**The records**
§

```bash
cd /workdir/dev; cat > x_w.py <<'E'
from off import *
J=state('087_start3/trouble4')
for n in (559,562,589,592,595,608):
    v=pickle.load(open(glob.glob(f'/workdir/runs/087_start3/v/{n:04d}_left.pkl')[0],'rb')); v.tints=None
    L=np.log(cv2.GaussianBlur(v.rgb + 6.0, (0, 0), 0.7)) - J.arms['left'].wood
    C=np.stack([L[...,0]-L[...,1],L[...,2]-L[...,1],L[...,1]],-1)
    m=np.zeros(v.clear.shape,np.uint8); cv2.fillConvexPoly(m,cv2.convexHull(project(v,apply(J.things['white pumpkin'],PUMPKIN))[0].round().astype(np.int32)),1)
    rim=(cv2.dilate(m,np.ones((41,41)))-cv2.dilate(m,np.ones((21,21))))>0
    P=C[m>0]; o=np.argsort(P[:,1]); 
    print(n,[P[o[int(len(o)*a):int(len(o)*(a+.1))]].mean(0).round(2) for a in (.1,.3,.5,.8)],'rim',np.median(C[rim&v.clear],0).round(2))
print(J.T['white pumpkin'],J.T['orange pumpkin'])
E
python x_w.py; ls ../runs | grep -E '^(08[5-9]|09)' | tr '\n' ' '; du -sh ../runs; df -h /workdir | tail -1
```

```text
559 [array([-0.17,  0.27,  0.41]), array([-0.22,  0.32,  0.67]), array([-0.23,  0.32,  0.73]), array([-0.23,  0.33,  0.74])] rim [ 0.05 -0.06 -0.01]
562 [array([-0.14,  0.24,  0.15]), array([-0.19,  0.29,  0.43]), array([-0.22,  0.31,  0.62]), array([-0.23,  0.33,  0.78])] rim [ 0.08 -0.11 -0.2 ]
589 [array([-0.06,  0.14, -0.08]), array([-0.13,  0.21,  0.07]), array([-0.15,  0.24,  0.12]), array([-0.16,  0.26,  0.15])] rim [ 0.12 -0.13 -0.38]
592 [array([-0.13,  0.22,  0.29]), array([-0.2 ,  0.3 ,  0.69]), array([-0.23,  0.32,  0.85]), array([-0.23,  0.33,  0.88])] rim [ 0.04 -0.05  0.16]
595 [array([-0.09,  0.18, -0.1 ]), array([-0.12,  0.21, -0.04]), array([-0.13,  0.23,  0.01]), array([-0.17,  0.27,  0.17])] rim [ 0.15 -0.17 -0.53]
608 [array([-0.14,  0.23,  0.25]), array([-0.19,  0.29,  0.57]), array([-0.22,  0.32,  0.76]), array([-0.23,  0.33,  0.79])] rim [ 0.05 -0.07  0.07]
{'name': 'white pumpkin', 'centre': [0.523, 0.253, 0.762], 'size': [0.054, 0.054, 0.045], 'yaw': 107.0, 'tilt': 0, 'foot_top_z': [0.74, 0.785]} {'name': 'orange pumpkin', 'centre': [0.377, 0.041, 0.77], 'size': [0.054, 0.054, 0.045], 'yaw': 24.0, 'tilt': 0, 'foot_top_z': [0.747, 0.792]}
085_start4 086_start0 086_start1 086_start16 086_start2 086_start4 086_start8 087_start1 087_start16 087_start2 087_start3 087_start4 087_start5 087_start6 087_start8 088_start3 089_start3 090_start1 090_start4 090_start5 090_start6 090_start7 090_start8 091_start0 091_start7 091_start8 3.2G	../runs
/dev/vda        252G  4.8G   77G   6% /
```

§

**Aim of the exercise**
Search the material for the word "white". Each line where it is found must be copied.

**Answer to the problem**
    m=np.zeros(v.clear.shape,np.uint8); cv2.fillConvexPoly(m,cv2.convexHull(project(v,apply(J.things['white pumpkin'],PUMPKIN))[0].round().astype(np.int32)),1)
print(J.T['white pumpkin'],J.T['orange pumpkin'])
{'name': 'white pumpkin', 'centre': [0.523, 0.253, 0.762], 'size': [0.054, 0.054, 0.045], 'yaw': 107.0, 'tilt': 0, 'foot_top_z': [0.74, 0.785]} {'name': 'orange pumpkin', 'centre': [0.377, 0.041, 0.77], 'size': [0.054, 0.054, 0.045], 'yaw': 24.0, 'tilt': 0, 'foot_top_z': [0.747, 0.792]}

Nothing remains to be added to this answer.